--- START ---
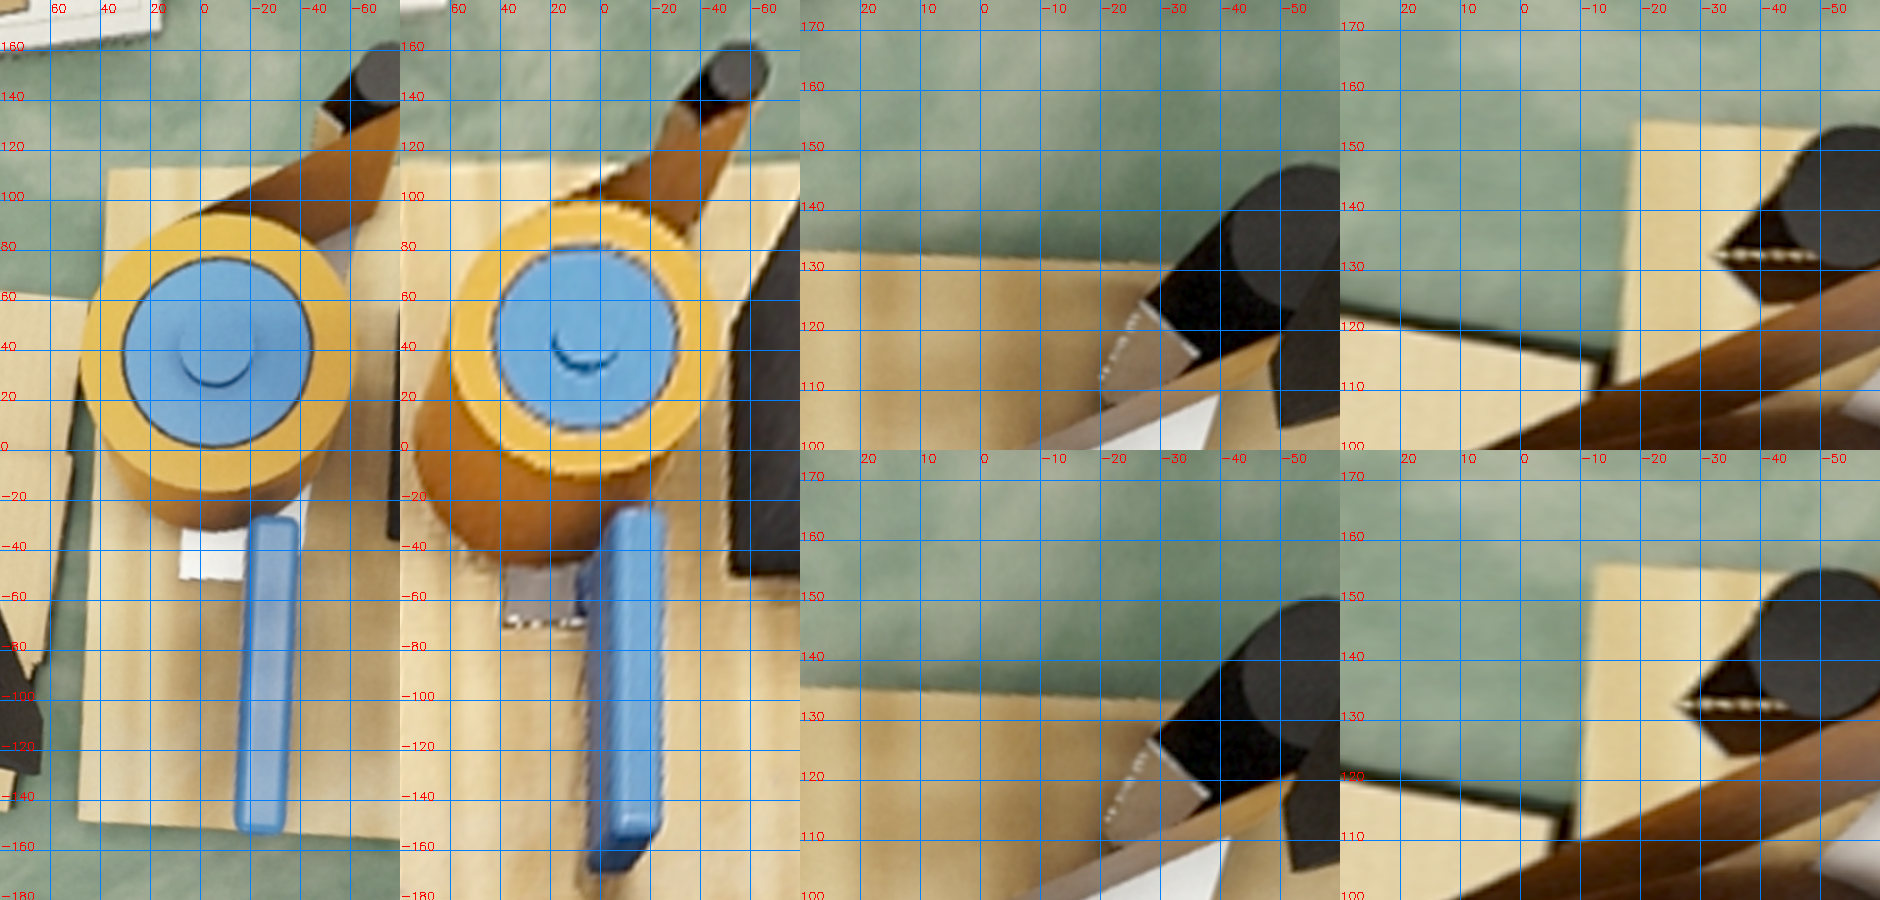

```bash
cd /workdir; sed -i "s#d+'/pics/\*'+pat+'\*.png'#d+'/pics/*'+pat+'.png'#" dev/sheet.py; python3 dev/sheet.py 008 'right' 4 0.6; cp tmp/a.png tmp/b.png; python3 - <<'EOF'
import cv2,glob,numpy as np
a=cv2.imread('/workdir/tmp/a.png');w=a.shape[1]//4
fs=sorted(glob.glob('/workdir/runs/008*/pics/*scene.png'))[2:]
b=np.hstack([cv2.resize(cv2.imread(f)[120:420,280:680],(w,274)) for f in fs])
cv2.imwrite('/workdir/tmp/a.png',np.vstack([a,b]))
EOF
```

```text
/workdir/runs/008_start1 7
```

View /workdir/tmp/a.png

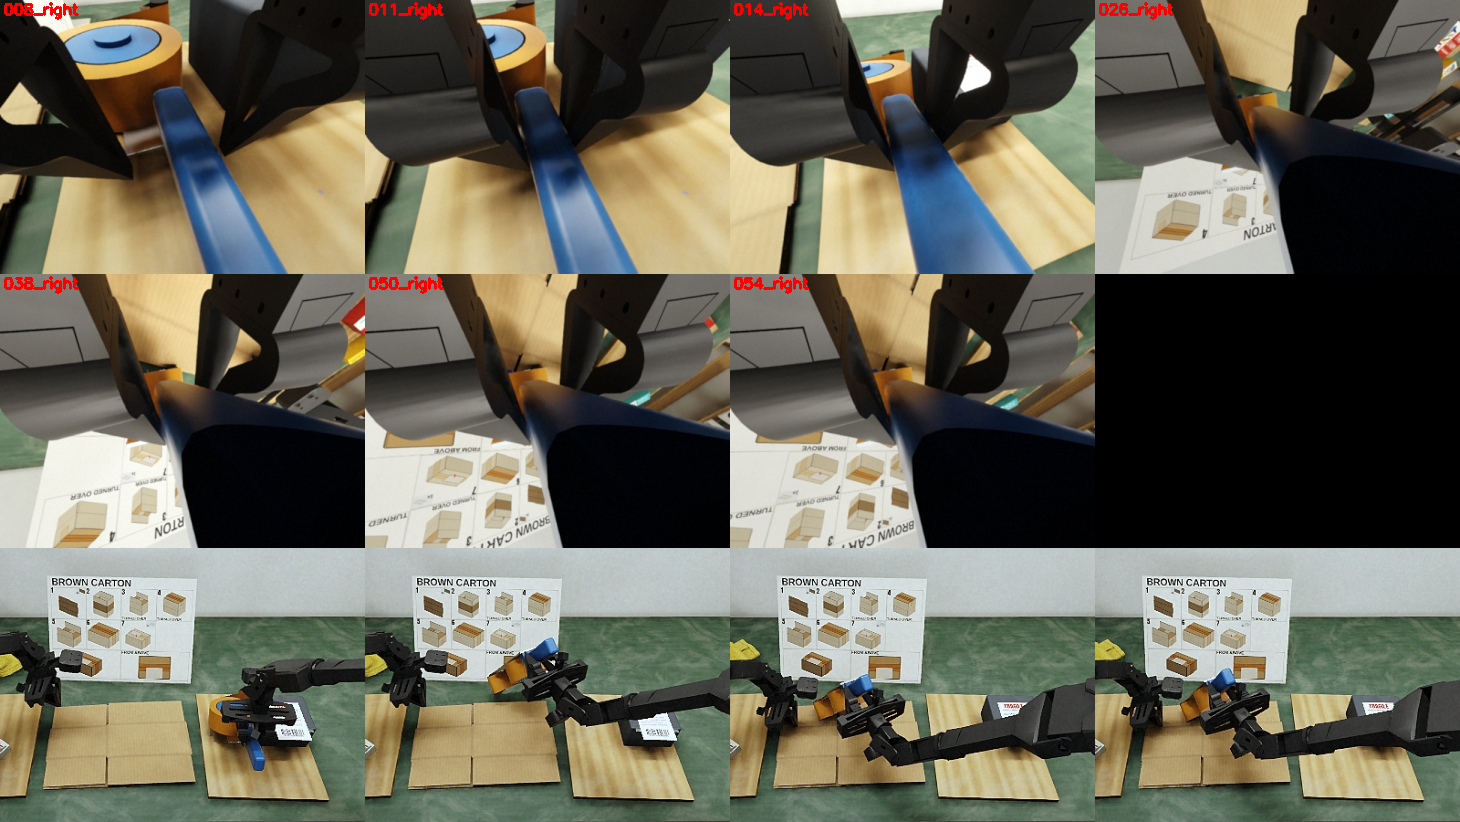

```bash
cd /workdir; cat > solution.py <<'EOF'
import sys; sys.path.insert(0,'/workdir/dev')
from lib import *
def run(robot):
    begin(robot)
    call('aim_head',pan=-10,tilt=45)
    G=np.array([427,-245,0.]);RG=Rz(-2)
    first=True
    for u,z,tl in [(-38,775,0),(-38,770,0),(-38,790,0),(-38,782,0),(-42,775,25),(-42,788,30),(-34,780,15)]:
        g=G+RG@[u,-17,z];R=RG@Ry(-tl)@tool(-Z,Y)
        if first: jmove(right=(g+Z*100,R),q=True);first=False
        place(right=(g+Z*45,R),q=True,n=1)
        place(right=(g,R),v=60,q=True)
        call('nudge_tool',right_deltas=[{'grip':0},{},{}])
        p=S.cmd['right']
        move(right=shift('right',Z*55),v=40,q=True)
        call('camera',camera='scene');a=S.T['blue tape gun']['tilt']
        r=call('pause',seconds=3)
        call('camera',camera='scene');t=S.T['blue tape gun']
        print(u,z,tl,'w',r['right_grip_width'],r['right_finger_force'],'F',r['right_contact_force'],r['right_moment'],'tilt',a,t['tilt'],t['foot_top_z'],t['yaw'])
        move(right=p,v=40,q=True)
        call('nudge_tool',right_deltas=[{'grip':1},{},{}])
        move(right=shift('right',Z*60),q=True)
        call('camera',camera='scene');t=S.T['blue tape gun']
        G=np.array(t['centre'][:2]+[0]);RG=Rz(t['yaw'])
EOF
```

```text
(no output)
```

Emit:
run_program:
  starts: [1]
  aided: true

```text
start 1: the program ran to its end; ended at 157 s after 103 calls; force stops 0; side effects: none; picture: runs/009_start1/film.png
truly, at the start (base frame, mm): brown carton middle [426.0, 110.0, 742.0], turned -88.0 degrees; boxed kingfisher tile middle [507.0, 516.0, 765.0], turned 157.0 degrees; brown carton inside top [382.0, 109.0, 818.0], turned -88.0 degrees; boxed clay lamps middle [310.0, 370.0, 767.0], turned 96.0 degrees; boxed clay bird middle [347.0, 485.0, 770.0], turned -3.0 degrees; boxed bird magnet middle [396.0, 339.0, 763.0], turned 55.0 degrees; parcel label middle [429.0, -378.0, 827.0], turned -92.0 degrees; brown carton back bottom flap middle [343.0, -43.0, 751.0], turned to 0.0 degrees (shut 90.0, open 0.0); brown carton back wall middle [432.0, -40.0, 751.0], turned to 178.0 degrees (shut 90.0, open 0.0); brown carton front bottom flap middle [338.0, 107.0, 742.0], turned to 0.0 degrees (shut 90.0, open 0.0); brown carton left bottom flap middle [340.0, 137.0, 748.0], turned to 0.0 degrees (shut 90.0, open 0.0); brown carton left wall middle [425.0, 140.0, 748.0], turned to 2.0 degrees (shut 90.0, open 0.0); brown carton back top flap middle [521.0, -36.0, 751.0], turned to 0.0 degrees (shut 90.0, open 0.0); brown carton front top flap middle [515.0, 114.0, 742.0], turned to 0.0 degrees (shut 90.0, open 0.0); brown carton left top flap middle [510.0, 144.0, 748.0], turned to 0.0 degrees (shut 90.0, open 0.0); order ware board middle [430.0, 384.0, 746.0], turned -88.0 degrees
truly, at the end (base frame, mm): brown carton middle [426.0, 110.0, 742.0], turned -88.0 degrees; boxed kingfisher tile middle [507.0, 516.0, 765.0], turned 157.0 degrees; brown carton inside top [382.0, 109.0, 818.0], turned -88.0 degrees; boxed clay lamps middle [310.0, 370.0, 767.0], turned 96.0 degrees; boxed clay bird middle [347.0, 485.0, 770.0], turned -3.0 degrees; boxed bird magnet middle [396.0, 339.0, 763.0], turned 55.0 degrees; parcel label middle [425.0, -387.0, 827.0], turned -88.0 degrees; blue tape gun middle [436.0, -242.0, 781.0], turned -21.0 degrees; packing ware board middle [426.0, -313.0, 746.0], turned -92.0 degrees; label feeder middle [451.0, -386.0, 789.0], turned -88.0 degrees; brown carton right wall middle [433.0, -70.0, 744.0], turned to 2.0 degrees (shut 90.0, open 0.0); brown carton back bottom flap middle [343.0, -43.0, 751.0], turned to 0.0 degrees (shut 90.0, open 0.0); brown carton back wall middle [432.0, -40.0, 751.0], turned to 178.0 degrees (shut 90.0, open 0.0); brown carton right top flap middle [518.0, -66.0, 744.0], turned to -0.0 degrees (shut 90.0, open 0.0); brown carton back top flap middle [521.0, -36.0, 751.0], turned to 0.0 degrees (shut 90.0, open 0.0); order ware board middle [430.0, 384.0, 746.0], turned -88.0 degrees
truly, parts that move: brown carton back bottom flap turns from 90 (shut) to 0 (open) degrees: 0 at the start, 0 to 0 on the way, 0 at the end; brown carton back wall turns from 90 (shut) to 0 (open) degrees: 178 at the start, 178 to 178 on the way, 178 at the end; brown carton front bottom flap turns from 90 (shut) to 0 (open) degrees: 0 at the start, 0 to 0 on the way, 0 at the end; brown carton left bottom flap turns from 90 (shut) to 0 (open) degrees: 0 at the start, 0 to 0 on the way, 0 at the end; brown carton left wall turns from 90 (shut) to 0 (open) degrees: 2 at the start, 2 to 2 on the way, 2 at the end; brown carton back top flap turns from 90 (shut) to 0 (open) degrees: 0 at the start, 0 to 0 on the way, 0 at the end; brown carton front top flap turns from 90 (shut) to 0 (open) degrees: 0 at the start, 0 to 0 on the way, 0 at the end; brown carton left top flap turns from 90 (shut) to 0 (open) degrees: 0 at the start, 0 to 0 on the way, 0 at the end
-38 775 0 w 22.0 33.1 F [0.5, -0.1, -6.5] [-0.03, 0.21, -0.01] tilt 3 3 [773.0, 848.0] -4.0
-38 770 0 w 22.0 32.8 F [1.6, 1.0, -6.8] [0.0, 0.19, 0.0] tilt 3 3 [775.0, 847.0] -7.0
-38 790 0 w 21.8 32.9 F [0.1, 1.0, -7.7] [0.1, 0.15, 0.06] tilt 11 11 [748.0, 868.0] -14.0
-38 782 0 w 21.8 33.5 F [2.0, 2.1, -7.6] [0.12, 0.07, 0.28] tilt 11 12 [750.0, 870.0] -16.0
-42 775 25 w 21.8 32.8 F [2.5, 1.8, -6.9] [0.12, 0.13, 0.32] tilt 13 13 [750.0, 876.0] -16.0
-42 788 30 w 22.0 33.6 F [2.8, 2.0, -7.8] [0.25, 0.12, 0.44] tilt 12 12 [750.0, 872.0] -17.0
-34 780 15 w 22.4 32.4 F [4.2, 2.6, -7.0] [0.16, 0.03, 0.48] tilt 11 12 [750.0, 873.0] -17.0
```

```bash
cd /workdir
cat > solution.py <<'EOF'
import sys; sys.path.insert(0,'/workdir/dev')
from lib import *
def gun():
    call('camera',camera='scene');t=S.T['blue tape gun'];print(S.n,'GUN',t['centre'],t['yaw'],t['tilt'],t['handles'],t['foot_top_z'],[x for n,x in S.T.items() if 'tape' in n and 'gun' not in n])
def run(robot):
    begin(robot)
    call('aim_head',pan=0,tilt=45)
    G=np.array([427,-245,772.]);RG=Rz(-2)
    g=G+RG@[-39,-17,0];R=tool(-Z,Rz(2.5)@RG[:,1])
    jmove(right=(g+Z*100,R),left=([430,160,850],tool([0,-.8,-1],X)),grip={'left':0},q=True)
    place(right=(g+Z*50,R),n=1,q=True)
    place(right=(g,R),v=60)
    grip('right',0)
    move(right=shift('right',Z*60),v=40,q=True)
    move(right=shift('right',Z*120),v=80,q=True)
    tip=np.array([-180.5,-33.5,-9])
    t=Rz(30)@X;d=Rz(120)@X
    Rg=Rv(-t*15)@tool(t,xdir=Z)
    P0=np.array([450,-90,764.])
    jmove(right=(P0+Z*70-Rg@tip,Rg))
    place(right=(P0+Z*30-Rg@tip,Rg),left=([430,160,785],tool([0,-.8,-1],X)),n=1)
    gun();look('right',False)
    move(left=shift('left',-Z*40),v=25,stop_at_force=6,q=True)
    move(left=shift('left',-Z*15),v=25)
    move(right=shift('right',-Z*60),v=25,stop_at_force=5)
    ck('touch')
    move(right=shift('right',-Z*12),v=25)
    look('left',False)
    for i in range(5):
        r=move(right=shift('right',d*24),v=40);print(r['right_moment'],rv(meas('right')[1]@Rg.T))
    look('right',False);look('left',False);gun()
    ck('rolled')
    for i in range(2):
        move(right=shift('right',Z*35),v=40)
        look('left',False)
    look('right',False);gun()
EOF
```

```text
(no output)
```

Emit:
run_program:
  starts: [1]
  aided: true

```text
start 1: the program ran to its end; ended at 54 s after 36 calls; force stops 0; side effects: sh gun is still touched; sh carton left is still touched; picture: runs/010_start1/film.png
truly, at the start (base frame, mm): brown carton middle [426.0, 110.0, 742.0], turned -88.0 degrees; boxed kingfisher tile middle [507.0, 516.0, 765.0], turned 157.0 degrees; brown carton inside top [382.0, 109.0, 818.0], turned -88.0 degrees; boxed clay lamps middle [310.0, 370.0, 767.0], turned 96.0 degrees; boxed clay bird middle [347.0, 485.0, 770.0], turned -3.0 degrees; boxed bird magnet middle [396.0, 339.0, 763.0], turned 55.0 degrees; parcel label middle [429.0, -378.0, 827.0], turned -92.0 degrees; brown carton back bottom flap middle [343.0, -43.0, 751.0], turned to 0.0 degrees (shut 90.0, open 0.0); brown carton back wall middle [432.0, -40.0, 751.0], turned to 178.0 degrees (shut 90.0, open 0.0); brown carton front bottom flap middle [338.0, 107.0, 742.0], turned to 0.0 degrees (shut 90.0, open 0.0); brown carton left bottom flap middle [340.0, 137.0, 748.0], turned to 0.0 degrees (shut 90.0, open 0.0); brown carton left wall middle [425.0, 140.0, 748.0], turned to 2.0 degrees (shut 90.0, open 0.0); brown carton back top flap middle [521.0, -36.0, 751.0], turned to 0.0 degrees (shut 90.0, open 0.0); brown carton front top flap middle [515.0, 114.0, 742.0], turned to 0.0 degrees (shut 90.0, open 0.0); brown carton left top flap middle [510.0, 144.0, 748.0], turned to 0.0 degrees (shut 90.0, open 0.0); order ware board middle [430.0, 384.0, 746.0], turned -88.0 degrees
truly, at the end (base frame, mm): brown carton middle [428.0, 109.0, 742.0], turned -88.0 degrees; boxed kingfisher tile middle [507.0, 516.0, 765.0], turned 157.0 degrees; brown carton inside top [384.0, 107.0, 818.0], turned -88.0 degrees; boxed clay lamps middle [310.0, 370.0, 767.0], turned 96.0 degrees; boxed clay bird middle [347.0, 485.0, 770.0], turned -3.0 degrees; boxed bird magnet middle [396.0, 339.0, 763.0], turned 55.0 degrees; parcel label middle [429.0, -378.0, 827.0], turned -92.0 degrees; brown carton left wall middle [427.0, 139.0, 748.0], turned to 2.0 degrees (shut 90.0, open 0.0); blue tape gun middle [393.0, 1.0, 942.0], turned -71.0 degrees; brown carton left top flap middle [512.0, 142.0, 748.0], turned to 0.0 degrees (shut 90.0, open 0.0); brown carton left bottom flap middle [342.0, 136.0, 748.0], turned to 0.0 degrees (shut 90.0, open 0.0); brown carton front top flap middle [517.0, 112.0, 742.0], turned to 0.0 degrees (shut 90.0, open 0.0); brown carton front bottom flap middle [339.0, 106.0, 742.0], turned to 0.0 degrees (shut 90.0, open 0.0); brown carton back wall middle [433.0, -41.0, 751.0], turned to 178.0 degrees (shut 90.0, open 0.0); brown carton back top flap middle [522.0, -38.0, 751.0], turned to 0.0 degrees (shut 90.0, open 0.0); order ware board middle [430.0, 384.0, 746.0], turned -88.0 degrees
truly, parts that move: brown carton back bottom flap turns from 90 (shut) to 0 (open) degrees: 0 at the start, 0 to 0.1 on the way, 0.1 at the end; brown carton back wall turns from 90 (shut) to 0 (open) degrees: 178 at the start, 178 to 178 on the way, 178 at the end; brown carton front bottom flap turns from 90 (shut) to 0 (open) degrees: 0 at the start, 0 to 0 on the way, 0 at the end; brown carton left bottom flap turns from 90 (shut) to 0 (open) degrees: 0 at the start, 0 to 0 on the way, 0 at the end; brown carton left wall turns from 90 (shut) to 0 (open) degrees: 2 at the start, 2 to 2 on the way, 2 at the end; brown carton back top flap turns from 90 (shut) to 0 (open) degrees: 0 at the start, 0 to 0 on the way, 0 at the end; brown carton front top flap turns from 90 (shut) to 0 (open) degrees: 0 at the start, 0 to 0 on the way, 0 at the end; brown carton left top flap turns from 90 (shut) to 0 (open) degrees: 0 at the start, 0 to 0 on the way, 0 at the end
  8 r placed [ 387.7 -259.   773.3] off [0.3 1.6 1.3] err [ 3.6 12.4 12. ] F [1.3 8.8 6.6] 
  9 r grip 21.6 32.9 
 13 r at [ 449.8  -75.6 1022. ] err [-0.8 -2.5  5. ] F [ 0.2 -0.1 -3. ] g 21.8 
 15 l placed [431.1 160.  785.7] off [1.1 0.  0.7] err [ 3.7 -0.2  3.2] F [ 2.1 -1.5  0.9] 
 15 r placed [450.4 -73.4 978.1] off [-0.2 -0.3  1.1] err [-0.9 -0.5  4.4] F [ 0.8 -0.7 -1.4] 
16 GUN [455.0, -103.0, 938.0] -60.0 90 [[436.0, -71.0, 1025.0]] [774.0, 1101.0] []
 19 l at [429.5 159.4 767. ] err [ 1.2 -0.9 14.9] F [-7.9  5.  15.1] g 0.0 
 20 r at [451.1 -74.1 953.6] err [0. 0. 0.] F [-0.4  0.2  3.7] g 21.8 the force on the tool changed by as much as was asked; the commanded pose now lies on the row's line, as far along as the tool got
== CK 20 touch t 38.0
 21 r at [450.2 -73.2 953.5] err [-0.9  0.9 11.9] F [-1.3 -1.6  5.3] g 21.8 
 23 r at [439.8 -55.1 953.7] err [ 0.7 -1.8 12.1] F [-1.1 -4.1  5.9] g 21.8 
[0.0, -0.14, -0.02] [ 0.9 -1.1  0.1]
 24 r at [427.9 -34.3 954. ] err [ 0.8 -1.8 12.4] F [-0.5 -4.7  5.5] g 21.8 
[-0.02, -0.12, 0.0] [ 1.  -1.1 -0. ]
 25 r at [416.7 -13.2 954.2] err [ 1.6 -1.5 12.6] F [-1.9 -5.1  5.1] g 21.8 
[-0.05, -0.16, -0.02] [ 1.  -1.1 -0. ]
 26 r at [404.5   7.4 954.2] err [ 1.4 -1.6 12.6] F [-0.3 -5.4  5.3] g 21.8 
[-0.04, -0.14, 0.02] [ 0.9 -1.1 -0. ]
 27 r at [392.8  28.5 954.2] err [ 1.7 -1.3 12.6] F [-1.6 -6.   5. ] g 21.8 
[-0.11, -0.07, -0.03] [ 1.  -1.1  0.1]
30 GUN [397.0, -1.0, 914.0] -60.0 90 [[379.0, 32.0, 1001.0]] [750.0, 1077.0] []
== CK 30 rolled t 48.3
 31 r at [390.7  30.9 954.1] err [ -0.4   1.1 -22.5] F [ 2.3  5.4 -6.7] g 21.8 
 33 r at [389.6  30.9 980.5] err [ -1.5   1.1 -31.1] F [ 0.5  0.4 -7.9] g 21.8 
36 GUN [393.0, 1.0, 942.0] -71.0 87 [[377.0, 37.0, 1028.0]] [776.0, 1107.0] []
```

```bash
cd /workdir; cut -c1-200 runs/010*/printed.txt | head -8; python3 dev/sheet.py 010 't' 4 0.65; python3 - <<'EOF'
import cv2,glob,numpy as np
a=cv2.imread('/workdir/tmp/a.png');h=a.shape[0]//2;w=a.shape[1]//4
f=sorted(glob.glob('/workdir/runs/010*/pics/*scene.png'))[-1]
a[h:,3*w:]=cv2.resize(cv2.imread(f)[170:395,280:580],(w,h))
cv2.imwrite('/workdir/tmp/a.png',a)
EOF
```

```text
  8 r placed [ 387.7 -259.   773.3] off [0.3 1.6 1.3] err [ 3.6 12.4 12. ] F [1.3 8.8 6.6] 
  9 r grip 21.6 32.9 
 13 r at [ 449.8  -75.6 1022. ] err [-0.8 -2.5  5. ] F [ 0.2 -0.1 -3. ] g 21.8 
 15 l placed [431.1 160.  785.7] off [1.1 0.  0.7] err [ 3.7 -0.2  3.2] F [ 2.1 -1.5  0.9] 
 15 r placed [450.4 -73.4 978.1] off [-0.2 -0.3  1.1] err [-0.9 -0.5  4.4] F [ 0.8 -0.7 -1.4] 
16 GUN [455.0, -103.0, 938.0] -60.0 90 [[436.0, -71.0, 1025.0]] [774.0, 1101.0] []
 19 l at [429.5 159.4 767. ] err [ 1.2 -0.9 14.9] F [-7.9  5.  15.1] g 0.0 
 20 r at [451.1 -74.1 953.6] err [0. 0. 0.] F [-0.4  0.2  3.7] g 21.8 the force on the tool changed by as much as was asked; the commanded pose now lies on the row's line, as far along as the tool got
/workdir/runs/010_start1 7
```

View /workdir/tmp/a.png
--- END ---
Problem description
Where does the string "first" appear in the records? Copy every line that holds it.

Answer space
    first=True
        if first: jmove(right=(g+Z*100,R),q=True);first=False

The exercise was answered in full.